There would be political pressure for states to show their children aren't at the bottom of the pack. But Wilhoit said the shift also would help improve schools. Companies and researchers could more easily create textbooks and professional training that meshed with the curriculum coast to coast. States under financial strain could pitch in scarce resources.
Margaret Spellings, who was education secretary under President George W. Bush, said in a recent interview that she supports states coming together to raise the bar for students. But she worries that the effort could distract attention from students who are failing today.
"We have a speedometer, and it says we're going too slow," Spellings said. "Should we get a more precise speedometer? Sure. But the most important thing is speeding up."
The governors and schools chiefs have set an ambitious agenda. By July, groups of experts already at work are expected to unveil "readiness standards" for high school graduates in reading and math, Wilhoit said. Then, with each grade considered a steppingstone toward that goal, they will set out the skills students must master each year to stay on track.
There will be no prescription for how teachers get there, avoiding nettlesome discussions about whether phonics or whole language is a better method of teaching reading; whether students should be drilled in math facts; or whether eighth-graders should read "The Great Gatsby" or "To Kill a Mockingbird."
Education experts say there will still be plenty to argue about.
"All the groups, the math educators and the English professors and the liberals and the conservatives will want to weigh in," said Michael J. Petrilli, vice president for national programs and policy at the nonprofit Thomas B. Fordham Institution. "There are fundamental disagreements in our society about what kids should learn."

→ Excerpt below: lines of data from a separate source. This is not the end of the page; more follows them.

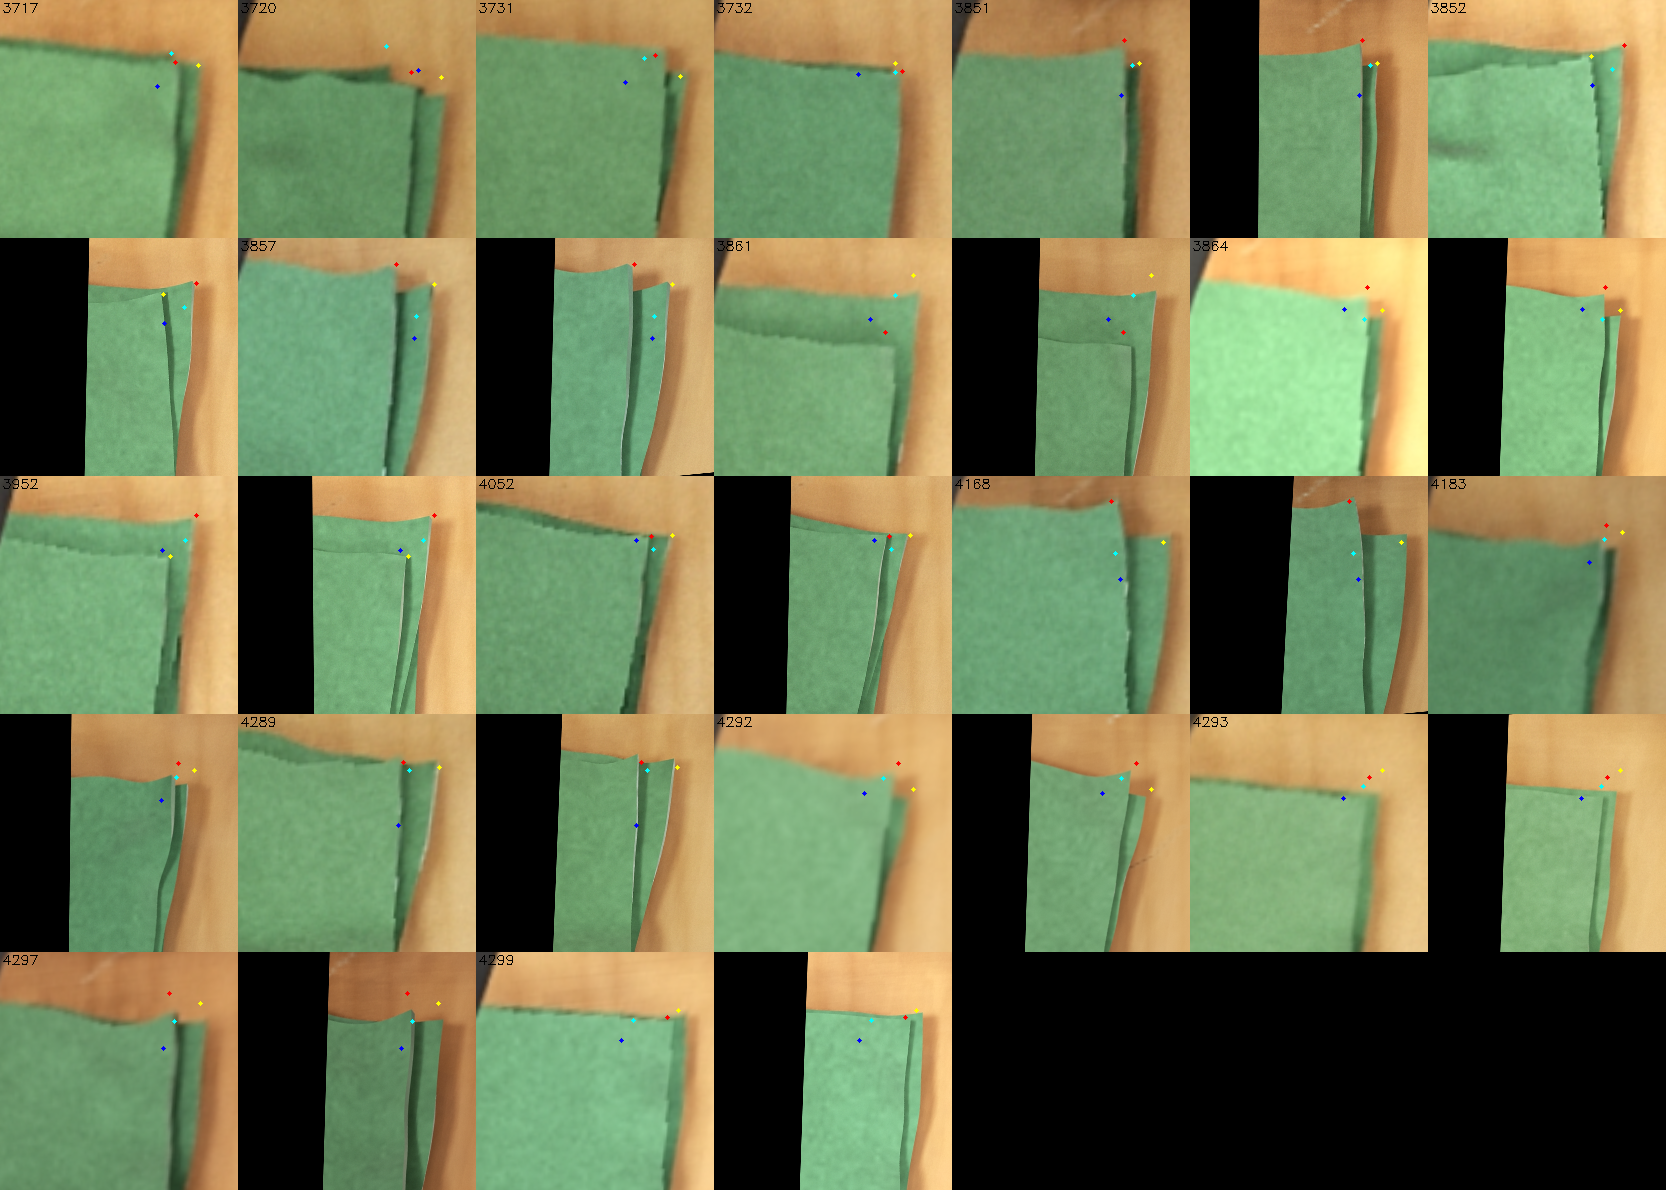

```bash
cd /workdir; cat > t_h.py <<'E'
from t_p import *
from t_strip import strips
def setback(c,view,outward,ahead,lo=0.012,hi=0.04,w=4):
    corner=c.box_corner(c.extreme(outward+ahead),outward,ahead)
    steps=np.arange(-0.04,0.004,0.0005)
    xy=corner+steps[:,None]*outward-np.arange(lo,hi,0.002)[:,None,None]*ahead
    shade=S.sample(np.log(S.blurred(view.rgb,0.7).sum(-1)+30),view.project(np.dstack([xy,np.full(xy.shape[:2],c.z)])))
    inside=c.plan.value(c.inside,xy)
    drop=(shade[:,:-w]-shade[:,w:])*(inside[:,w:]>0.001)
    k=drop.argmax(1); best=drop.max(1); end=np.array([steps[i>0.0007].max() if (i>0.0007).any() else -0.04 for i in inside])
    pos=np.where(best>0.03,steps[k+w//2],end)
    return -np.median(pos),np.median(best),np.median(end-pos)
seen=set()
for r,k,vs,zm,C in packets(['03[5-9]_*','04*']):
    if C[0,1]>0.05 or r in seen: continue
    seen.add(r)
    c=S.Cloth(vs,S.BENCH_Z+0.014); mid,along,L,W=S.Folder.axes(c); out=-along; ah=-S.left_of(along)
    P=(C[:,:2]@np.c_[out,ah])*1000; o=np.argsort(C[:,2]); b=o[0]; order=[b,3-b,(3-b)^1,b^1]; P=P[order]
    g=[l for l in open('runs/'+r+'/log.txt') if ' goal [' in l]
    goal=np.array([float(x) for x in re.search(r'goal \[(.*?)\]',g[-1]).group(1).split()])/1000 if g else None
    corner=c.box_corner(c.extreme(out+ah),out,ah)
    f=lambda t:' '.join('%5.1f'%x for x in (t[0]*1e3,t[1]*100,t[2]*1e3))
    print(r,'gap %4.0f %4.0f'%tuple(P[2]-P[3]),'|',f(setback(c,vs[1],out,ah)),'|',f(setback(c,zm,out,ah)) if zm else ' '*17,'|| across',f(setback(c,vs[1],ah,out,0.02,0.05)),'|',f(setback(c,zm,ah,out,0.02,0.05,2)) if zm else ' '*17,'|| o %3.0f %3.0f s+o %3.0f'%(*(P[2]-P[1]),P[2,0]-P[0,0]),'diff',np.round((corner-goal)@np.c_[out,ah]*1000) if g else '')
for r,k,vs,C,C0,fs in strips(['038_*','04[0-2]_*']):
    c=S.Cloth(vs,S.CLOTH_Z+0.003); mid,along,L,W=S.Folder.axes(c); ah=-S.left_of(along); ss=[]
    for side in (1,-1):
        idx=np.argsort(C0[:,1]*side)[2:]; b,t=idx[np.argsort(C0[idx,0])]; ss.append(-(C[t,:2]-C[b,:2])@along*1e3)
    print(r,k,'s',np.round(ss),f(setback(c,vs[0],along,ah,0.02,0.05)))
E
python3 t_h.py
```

For now, the organizers are keeping secret the names of experts who are combing education research and putting together the standards, to protect them from being bombarded by reporters and interest groups. Later, a separate national "validation" panel, made of up of experts nominated by the states, will review the proposal.
Even if the project sails through with few fights, students wouldn't see the results immediately, because states would have to determine whether to adopt the standards.
Duncan and others also said that even the highest goals lose their punch if there's not an accurate way to gauge whether students measure up. That means revamping state tests -- a cumbersome and expensive process. So far, the states have committed only to working to develop the standards.
"If you agree to common standards but you don't agree to tests, it's like buying a car without a motor," said Jack Jennings, president of the D.C.-based Center on Education Policy. "It's buying the outside without getting the thing to work."